Mort felt his grip freeze midway in motion, the thought of the other man was bitterly arctic in temperature. Ted was his name, plain, not a name to attract much attention. Maybe it was the envy influencing Morts mind, or just simple observation. Whatever the origin, this thought seemed to him somewhat brutish, primitive in a way, the exact words he saw most fitting of Ted.

Mort found some solace from the situation, within the embrace of his hatred for Ted; it was therapy for him, letting insults murmur their fantasies into an abyss unheard.

Reluctance held his hurt, the hurt Ted had inspired. Morts pride prohibited him from revealing any damage Ted was responsible for. And so he had buried the wounds, leaving them in unmarked graves. But on his own, he aroused them from eternal sleep, knowing their spirits would never leave him alone.

Mort had drained his drink, desperation guiding his thirst towards sleep.
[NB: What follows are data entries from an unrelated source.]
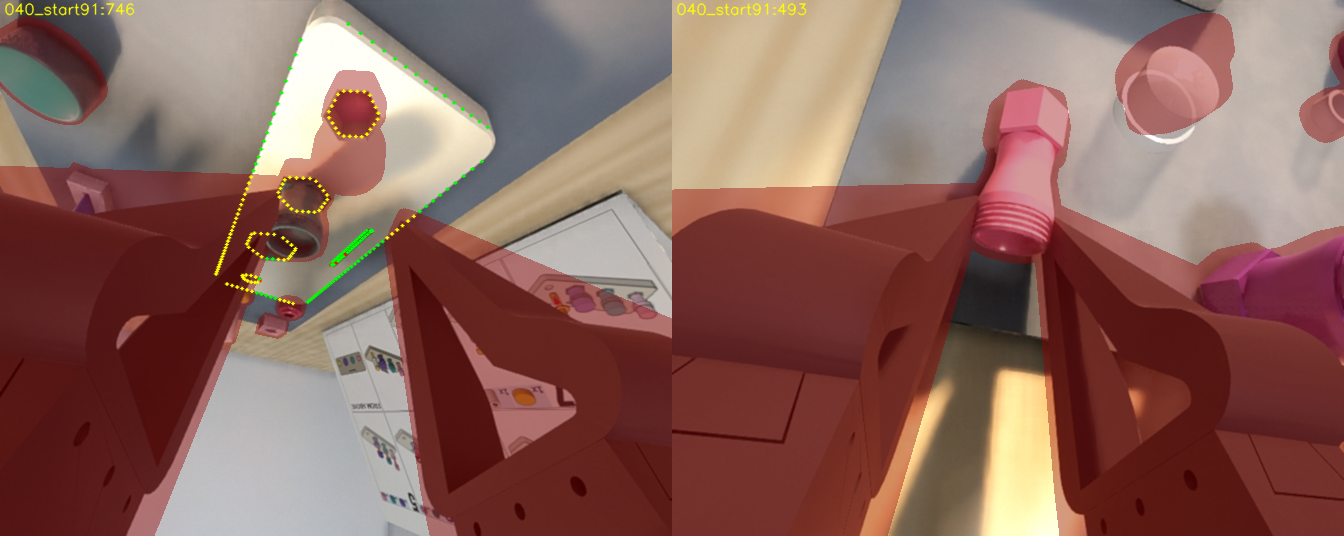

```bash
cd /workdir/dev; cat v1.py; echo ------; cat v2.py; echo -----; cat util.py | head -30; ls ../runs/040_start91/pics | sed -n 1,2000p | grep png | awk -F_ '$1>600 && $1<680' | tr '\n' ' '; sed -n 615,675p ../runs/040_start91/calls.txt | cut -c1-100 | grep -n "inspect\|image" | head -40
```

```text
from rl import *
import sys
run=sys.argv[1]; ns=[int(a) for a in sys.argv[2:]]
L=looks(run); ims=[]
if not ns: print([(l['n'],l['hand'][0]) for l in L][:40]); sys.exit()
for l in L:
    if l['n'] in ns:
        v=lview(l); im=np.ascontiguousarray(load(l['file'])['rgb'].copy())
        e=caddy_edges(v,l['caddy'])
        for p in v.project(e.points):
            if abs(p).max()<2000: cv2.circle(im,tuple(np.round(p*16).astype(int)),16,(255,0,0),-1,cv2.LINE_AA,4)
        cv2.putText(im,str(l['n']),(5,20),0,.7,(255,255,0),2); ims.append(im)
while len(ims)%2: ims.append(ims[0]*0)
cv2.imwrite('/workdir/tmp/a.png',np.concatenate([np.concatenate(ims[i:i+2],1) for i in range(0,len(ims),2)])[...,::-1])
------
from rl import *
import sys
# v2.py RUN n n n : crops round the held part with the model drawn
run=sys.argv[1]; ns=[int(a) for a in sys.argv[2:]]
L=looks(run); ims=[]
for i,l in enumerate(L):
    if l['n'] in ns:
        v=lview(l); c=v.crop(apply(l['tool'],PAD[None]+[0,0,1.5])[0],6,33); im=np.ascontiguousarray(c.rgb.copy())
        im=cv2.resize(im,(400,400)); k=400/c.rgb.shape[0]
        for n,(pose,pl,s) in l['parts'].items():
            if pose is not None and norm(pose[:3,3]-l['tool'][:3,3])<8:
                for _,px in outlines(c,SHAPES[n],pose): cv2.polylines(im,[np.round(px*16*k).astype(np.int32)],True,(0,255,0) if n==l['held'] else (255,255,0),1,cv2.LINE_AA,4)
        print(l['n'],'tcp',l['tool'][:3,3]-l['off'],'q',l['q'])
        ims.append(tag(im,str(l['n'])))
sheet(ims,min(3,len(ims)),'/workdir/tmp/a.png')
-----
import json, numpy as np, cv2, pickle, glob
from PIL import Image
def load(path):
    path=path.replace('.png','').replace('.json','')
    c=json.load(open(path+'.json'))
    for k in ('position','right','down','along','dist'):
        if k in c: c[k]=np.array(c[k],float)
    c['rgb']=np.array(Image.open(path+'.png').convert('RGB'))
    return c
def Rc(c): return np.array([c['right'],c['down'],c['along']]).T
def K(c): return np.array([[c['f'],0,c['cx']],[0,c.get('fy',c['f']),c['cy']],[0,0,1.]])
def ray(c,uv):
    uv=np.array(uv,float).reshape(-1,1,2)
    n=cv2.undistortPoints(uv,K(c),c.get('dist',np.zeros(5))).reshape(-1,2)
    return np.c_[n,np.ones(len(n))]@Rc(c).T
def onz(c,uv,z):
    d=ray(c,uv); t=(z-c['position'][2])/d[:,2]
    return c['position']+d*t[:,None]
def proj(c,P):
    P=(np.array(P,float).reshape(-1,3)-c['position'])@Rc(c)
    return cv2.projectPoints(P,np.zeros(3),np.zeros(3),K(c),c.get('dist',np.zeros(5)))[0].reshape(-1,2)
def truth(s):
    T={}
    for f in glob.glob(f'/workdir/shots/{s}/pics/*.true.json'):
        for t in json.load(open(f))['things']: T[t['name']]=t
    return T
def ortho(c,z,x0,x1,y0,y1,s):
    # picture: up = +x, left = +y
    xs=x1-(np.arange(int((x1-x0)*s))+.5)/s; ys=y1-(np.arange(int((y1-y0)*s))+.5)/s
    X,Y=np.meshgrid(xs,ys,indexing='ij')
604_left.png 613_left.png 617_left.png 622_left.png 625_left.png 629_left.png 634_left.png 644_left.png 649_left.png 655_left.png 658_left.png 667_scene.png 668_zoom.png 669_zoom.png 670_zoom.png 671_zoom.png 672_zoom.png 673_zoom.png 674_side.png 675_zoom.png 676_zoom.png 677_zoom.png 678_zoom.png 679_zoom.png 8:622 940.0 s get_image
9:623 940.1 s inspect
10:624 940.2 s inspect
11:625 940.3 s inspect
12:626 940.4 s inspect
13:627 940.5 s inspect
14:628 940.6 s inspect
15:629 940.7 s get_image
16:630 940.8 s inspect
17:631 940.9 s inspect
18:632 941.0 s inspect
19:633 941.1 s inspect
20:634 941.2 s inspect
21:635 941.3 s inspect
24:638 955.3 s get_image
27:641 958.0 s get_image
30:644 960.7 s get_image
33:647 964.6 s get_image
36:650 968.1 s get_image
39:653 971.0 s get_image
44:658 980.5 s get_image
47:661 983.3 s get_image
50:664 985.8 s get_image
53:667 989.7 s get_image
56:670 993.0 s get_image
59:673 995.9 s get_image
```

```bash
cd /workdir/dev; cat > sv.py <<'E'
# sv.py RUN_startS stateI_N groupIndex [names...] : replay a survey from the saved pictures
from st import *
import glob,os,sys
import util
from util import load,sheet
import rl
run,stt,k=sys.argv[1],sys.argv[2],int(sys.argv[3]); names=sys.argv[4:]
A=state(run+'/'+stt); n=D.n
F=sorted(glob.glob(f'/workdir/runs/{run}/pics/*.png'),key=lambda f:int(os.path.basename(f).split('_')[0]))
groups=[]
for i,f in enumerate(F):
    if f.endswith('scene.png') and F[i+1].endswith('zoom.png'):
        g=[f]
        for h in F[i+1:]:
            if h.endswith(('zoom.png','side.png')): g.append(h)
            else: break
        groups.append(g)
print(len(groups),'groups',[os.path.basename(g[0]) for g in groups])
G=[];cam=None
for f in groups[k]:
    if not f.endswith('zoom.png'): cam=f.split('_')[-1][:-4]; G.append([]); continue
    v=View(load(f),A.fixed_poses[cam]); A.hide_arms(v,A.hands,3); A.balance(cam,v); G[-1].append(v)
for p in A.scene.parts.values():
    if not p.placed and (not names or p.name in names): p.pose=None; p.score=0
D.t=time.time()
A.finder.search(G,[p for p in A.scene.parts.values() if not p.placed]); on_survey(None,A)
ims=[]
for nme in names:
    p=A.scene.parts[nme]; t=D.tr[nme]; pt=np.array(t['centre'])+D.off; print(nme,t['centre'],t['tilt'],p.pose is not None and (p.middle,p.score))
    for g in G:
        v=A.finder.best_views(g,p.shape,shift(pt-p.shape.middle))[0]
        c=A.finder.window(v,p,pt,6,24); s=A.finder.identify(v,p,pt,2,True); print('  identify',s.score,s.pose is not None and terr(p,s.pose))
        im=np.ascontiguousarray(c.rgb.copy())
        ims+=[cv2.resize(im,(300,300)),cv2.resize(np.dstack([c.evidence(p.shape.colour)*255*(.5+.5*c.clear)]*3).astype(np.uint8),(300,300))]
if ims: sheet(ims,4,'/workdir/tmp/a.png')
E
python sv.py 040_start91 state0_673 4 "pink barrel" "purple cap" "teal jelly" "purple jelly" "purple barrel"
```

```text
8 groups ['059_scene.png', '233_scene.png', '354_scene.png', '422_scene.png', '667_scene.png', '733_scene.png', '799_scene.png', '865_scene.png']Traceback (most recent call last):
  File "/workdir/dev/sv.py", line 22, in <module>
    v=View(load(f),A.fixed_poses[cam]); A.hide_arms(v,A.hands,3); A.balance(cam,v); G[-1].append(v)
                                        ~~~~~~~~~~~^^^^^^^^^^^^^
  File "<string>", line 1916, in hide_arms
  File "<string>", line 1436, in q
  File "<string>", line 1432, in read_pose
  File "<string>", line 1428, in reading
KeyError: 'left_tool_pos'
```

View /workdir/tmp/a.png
He wanted to numb the throbbing pulse of his memories, quiet their resounding heartbeat. For the moment, there was nothing more desirable than the murder of his musings, to expunge the blood stained upon his mind.

And yet his drunken state did nothing to relieve him, marooning him among the miscellaneous nothings pooled around his contemplations. It seemed he was immune to the sweet poison hidden within the bottle.

As he tried to shove his thoughts off the cliff, he found them fighting back, manipulating his pain, his suffering a twisted knife gouged through his heart.

It wouldn't go away, it wouldn't leave him be. He was bound by his agony, still enticed with the saccharine ashes of her wake. At this point, there was no reasonable elucidation, save the fact that she might have the makings of a witch, the enchanter who held him spellbound by her charms.

Mort managed to find some amusement with the image of his wife with warts and mounted upon a broomstick; something he thought lost, cluttered beside crumpled newspaper.

He let it fall, another article to clutter his floor, as he stood, stretching slightly, freeing his still form from its resting place. He cringed as he rose, the world blurred around him, teasing his senses, mocking his disheveled condition as he walked away from the only arms willing to receive him.

The kitchen greeted him with her dreary humming. It tugged at the raw tendrils of Mort's patience, irking his mulling disposition as he made his way towards the refrigerator.

Time halted her extravagant dance, startled by the rugged clash of glass and tile. Again her absence echoed in the fragile air, so close to collapsing upon him. His breath was shattered upon impact with the realization he had attempted to run from; her story could never be erased.

No matter he was drowning in the waters of his isolation, she would forever be the rope to his salvation, always out of his reach. He would stay the wanderer; the one who took refuge within his anonymity. Amy would never come back.

The only thing Mort was left with was her memory, a rose whose thorns would exist, forever immortal. He had no proper place to put this flower of supreme elegance; he could only keep it naked in his grasp, watching as it stole his blood, mourning for his undying solitude.